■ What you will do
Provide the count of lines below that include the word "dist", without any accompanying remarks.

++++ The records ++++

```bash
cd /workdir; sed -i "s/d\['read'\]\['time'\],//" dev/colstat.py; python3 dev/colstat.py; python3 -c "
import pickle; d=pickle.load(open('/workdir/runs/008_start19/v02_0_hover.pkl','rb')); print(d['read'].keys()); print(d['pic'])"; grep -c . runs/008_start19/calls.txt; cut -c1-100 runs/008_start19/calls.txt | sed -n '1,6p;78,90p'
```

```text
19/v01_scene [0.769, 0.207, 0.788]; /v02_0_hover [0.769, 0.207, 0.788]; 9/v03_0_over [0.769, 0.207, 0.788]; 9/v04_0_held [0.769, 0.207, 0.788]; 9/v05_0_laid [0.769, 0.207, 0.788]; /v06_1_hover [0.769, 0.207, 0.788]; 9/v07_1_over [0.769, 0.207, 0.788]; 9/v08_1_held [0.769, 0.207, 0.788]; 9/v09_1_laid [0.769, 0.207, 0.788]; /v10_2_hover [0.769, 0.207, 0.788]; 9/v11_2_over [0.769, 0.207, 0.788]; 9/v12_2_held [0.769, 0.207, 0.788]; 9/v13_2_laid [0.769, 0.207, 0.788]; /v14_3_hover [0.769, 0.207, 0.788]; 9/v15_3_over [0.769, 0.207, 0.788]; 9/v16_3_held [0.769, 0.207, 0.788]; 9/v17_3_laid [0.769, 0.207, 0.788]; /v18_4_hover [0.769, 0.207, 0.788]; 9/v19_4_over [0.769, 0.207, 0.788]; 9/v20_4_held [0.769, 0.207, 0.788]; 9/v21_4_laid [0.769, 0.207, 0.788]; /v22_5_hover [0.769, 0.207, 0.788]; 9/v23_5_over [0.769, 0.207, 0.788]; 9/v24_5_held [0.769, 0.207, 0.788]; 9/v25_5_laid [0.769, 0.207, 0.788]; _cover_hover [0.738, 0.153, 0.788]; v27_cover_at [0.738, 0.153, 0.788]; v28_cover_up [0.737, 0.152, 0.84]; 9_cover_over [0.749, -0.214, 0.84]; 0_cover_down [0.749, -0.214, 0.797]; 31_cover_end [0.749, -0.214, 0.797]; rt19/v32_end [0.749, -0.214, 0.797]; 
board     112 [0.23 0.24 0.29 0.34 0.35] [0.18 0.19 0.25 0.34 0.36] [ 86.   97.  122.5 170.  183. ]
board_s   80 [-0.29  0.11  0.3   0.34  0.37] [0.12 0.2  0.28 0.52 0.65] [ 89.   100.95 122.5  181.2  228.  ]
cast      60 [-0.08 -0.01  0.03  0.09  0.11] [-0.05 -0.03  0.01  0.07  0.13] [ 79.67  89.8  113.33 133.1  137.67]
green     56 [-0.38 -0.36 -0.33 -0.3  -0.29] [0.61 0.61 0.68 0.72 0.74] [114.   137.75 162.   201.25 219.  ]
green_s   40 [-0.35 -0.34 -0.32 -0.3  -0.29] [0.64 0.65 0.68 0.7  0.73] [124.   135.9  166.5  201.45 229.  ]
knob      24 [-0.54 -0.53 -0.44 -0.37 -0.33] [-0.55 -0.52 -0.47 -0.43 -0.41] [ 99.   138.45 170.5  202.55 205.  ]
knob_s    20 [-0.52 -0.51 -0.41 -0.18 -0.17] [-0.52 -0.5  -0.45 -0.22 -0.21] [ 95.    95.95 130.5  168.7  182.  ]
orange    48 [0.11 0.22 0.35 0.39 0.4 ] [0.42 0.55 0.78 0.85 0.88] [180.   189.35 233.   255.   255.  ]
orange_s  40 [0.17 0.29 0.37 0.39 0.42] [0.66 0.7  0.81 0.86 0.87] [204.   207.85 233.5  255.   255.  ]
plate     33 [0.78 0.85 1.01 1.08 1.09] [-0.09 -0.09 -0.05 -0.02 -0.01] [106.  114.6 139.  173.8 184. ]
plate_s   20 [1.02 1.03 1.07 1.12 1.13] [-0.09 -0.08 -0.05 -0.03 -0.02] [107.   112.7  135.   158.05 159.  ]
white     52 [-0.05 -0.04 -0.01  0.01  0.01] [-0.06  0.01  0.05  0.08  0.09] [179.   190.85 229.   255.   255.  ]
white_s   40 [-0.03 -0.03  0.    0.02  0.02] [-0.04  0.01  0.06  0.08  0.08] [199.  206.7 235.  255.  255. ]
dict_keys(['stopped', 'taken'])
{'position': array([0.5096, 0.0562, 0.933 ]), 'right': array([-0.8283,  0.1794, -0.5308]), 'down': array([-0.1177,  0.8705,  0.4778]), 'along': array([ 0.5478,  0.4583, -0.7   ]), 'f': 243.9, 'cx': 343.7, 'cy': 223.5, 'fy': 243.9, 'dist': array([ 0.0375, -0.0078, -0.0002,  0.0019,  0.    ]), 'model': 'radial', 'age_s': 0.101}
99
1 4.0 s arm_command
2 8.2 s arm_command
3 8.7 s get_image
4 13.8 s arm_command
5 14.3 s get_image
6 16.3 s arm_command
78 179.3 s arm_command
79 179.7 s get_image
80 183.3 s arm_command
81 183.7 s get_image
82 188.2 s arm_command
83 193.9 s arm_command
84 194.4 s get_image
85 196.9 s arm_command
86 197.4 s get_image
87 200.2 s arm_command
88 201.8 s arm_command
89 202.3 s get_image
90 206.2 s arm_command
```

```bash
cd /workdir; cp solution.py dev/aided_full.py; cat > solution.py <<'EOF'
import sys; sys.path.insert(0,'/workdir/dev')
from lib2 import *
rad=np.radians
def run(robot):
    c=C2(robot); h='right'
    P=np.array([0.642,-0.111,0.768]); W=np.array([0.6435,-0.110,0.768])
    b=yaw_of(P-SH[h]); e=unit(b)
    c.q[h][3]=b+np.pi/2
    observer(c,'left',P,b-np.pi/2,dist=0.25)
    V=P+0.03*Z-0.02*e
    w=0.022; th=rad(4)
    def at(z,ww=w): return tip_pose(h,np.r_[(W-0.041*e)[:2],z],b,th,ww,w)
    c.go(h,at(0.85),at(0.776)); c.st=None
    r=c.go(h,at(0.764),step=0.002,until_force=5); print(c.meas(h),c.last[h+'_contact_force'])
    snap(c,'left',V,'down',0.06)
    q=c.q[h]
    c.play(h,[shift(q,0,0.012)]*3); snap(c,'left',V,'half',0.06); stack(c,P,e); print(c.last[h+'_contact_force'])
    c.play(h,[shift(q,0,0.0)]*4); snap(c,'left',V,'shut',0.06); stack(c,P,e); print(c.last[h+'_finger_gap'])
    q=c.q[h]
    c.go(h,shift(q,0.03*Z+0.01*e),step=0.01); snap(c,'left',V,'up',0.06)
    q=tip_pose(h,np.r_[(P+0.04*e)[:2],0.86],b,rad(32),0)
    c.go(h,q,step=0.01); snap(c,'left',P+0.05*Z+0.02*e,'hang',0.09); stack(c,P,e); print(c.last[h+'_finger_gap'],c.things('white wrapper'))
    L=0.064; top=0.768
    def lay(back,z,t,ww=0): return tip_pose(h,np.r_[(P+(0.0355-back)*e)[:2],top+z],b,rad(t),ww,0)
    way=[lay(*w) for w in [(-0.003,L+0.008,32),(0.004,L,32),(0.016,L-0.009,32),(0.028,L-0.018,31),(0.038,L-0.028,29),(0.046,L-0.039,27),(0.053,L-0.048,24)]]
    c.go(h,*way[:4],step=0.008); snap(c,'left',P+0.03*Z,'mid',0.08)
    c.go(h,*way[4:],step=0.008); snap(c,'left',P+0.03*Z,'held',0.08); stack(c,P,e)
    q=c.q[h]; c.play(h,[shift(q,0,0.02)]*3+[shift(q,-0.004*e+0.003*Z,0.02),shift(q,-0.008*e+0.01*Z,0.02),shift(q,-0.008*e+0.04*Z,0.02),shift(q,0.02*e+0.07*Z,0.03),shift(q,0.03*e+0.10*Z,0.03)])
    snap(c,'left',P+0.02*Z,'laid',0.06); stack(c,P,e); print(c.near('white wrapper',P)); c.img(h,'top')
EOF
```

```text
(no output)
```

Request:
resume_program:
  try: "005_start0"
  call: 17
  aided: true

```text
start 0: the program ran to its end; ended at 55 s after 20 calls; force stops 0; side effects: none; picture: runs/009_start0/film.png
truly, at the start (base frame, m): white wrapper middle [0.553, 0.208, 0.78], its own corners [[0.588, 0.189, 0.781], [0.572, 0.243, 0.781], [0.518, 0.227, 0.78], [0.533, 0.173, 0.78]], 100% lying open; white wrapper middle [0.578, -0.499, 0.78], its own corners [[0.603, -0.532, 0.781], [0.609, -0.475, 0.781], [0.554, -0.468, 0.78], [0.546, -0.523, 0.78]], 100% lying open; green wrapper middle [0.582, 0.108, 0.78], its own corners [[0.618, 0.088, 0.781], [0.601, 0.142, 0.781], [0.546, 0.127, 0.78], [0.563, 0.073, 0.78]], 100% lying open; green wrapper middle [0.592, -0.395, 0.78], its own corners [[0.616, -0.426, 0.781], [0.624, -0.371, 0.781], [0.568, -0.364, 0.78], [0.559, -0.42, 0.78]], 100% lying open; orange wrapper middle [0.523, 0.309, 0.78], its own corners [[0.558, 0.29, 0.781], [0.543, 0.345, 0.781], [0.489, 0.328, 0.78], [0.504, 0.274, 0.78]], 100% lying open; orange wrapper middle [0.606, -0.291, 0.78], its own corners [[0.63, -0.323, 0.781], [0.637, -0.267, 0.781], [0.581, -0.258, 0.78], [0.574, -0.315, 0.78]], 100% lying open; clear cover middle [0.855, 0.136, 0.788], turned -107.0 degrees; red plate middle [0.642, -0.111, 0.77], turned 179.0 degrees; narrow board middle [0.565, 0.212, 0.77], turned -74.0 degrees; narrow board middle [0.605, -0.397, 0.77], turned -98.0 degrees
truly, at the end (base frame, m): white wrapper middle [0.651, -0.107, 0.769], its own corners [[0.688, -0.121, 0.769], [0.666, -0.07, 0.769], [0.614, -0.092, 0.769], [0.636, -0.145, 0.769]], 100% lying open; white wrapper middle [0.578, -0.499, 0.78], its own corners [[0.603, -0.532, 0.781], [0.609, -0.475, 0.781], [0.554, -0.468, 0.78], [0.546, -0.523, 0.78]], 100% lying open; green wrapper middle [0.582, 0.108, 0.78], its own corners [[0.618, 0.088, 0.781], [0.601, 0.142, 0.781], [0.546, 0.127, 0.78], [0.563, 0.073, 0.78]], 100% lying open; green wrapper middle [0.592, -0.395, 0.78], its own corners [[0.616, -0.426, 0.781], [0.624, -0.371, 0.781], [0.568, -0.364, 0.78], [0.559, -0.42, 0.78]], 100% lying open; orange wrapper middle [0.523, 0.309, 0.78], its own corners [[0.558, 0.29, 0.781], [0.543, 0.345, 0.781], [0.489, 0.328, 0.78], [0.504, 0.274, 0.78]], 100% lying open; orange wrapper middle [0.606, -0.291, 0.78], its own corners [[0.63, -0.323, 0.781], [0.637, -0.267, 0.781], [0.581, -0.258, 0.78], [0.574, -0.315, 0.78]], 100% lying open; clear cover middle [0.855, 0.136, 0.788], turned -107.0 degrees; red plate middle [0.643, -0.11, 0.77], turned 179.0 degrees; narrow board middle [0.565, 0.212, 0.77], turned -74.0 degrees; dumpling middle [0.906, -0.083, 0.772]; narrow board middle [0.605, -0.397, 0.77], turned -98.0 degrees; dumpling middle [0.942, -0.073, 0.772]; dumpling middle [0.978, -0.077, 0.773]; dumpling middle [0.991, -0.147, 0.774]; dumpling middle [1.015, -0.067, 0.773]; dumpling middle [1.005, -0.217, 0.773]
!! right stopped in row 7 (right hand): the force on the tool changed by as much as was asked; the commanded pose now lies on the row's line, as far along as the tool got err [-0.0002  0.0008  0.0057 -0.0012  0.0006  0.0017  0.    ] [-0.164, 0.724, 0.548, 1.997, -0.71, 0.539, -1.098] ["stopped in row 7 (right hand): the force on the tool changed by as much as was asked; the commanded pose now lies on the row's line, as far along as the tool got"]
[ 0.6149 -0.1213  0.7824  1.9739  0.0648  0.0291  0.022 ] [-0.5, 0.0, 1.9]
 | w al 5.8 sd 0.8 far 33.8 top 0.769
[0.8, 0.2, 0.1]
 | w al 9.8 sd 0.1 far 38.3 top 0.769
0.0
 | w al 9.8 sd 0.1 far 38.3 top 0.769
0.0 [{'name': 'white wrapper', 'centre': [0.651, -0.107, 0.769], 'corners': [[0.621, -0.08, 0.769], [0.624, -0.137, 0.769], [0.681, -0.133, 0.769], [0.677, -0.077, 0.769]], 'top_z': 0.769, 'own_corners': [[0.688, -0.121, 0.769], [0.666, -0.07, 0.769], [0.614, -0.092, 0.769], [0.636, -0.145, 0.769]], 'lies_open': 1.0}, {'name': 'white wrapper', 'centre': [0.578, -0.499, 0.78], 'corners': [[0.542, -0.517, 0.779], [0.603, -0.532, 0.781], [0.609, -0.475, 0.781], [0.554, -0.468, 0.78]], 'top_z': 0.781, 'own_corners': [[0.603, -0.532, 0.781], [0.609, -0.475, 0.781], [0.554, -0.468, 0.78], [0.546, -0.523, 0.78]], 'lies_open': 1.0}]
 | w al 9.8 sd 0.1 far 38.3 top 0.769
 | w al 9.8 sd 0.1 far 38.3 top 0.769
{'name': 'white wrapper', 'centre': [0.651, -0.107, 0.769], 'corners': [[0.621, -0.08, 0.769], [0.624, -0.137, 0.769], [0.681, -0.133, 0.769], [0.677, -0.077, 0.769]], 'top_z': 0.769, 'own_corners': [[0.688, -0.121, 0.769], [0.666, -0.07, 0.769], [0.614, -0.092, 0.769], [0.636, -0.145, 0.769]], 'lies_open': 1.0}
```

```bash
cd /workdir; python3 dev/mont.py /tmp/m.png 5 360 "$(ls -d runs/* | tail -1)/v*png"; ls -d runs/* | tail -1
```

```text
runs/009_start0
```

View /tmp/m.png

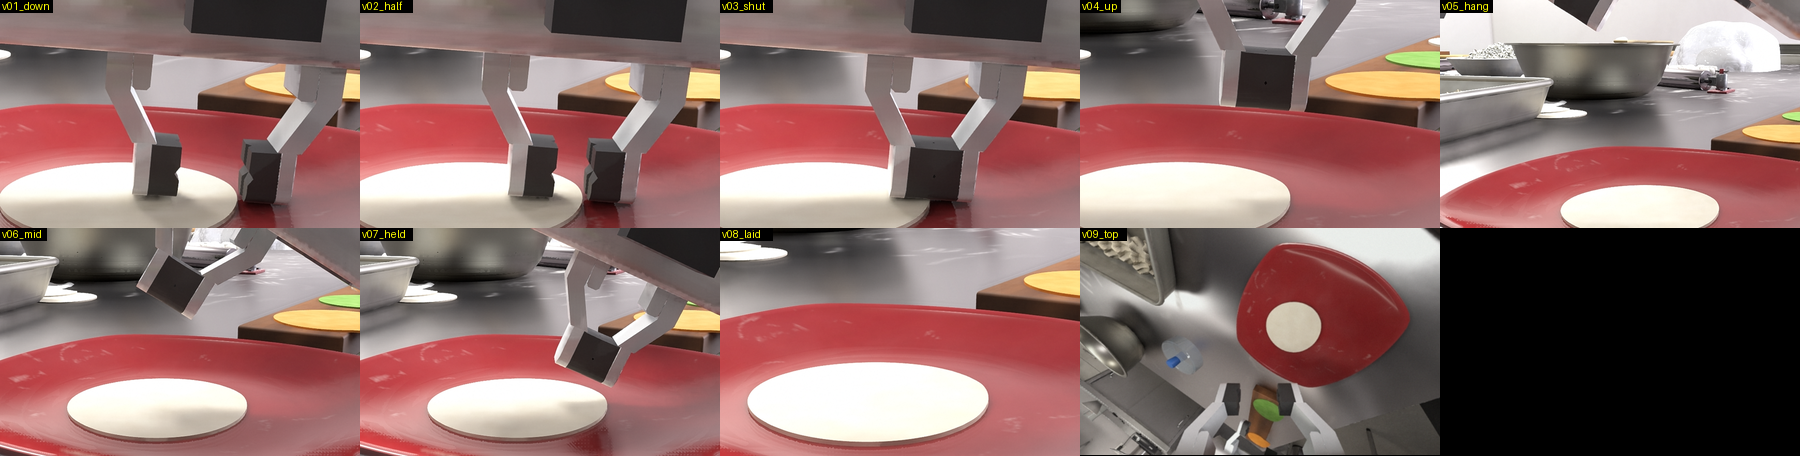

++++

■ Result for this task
2